The outlook by itself is useful to gather facts and trends. The real value for someone like me comes from the change in the outlook. In theory, the process of formulating these outlooks should not change. Therefore a change in outlooks signifies a change in market place expectations. The best slide in reviewing the change to show the dramatic shift in expectations is slide 13 in the presentation. The latest forecast for 2035 shows a very small call in OPEC <5 million barrels/day see figure below.
If we go back into time and look at the very same slide in 2011, we see the call for OPEC in 2030 (even less demand requirement given 20 year gap vs. 22 year gap in current forecast) amounts to over 10 million b/d. This is a dramatic swing see figure below for 2011 BP Energy Outlook.
IF one believed in the process and the forecast output, the shift between the two forecasts would dramatically drop the expectations of crude oil price. As a longtime forecaster of the crude oil markets, the call on OPEC is key component on price forecast. This piece of the puzzle represented the additional swing from OPEC who, in theory, purposely holds spare capacity to sustain a reasonable market level. With the need of OPEC being diminished, the overall pressure for oil prices to move upwards is limited.
Obviously, BP cannot state or present a price view given its role in the market place, but if their trade floor was made well aware of this trend and believed it, they would have made a good call over the last year. However, the long-term aspect of this trend does not bode well for BP as a company. In fact, the overall energy sector would not benefit from this including renewable energy and refining industry.

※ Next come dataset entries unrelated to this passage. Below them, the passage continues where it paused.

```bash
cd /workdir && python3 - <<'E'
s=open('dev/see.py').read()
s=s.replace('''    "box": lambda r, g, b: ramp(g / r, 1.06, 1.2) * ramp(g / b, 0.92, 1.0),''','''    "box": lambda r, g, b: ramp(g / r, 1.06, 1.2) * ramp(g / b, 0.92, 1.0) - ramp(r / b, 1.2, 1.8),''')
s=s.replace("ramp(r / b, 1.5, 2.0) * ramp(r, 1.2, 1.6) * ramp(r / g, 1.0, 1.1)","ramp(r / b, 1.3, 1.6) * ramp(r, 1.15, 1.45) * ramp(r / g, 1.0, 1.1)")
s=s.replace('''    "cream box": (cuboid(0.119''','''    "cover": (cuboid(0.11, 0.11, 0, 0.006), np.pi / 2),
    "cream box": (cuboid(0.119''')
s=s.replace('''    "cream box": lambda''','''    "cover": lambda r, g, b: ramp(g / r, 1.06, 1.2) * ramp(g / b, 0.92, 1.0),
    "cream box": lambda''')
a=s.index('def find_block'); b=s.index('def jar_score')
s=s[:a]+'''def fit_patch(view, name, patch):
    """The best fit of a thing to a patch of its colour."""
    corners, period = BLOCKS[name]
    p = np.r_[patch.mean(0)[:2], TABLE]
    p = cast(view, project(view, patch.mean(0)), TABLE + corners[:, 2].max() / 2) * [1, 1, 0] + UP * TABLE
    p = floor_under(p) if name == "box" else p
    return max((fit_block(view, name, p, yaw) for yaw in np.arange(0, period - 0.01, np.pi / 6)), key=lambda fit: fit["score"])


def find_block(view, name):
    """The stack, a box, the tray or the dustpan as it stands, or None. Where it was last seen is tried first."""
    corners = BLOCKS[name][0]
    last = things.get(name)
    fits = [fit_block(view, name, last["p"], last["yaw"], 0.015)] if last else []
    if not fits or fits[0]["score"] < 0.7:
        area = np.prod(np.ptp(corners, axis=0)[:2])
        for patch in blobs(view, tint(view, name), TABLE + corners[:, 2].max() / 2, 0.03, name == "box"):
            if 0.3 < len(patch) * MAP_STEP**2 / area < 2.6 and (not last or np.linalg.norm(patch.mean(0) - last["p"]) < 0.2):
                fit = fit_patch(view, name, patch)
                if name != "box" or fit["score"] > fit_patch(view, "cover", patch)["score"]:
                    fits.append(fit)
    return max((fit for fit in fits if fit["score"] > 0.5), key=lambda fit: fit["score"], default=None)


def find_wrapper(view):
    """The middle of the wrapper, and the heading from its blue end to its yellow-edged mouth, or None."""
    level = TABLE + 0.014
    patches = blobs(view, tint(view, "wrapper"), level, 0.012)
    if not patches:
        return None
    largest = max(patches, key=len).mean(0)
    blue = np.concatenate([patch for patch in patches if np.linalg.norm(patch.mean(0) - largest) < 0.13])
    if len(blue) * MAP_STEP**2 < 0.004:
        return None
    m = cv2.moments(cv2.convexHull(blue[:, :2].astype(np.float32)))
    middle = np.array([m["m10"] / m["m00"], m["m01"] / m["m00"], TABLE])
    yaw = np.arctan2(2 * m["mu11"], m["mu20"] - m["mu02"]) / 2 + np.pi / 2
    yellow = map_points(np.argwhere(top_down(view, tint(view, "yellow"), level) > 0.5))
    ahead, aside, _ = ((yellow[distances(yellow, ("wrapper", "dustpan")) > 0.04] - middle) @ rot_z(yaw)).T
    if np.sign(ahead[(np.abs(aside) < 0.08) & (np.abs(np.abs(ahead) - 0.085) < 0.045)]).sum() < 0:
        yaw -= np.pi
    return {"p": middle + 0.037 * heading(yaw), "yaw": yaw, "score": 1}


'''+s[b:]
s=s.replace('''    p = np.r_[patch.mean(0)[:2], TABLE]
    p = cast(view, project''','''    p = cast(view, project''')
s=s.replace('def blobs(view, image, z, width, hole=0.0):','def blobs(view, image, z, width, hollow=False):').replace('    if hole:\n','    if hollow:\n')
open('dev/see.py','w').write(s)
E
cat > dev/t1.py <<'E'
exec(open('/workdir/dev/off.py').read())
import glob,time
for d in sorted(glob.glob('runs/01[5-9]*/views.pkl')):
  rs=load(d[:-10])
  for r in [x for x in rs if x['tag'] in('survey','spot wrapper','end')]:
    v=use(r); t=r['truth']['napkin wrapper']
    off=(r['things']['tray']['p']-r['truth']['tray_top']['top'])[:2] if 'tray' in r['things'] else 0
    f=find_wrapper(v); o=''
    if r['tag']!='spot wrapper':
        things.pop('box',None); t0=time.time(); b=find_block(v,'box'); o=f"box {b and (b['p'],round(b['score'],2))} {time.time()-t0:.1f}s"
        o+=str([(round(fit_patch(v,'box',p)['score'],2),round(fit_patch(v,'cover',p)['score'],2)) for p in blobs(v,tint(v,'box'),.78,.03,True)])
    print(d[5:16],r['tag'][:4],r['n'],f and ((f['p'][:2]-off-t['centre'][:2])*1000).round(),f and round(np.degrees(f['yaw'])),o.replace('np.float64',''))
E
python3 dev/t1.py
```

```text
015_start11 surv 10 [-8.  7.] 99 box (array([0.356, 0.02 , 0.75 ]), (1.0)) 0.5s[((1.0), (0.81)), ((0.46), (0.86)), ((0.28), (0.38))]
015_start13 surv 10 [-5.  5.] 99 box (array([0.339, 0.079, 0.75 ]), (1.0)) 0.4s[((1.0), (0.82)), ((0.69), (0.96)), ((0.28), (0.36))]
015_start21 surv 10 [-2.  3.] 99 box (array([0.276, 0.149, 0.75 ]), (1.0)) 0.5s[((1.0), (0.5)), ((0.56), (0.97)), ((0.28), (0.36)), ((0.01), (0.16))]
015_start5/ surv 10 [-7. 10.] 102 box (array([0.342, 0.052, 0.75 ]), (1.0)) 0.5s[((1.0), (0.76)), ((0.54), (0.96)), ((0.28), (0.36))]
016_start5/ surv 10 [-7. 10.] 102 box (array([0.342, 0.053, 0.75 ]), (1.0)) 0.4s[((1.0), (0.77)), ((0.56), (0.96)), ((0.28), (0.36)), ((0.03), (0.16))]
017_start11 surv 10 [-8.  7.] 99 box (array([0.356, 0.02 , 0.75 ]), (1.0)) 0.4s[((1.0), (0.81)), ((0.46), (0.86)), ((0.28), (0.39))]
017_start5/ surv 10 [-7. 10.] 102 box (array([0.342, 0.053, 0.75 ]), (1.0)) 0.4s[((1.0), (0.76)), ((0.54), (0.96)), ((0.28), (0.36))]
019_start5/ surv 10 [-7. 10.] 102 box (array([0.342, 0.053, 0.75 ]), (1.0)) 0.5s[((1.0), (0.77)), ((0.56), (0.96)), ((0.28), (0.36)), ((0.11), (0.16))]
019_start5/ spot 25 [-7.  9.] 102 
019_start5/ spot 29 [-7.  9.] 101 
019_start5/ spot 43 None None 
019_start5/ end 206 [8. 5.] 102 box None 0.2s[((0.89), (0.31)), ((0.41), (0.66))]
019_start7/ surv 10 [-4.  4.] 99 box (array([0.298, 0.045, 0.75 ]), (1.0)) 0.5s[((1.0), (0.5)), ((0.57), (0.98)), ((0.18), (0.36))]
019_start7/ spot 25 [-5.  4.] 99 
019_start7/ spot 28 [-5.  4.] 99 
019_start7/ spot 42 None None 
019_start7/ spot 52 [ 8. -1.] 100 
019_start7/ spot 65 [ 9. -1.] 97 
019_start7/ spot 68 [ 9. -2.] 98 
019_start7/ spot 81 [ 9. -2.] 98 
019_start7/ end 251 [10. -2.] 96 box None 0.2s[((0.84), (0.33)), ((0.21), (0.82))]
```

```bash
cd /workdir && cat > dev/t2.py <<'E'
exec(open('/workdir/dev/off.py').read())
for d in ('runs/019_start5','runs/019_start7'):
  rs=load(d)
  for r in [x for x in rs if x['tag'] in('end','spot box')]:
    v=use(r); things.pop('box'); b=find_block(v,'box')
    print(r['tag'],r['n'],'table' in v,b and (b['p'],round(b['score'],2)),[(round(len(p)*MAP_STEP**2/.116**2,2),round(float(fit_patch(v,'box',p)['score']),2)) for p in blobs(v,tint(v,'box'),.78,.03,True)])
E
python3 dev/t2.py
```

The demand side also shows some major shift in expectations. In 2011, the expectation for China oil growth was nearly 10 million b/d more than the base year (2010). Now expectations have fallen to around 5 million b/d from the base year (2013). The interesting outcome of this is whether BP flowed back the price response from the expectations of lower prices per the lower call in OPEC to the response of China demand. To lose 5 million b/d would require a much lower expectations of GDP outlook, in addition a very inelastic response to the price of oil is needed to maintain such a drop in demand. OECD demand decline is nearly the same – yet the price expectations from 2011 to 2015 must have dropped.
From my experience, the demand piece is typically the flawed portion of the forecast after coming off a major supply shift. Supply can be well understood in terms of cost of development and potential technology improvement curves. It is my belief that the demand outlook presented is too low. The expectations of this come from both the price feedback of consumers and the fact that the demand side has included a significant portion of efficiency improvements over the past few years.
Efficiency improvements do not lead to reduce consumption of a commodity without a continued price increase. This is supported by the Khazzoom-Brookes postulate and Jevons Paradox. My caveat to the theory is to add the price component. Improving efficiency of a commodity leads to more use of that product without a corresponding price increase. I also expect this with electricity as we make up for the large efficiency improvement by having more devices and more appliance than we had a decade ago, even though, a single appliance may be 50% more efficient.
I do not expect our human desires to have a car that is faster and bigger to be different by region or time. Corporate Average Fleet Efficiency (CAFE) improvements have and will result in near-term gasoline demand improvement in the US, but eventually with the falling prices and the improved efficiency improvement the auto manufacturer can produce an SUV with mass appeal and size that can go 0 to 60 in few seconds yet offer 25-40 mpg. Auto manufacturers who ignore this trend will be left in the dust as was seen last time SUV sales outsold compact vehicles. This move to this larger and faster car will swallow the small vehicles leading to overall growth in oil demand while maintaining the CAFE standards.
This mass appeal will also eventually migrate to other areas of the world. The ability to stop this rebound is the corresponding price. In the oil markets that seems to be muted as expectations of price is likely between $50 to $100/bbl and not rising over $100/bbl for the next decade or so. Power markets may thwart the rebound given the trend in transmission and distribution cost, but this will be highly dependent on the region. Obviously adding a carbon tax would increase the cost curtailing the demand.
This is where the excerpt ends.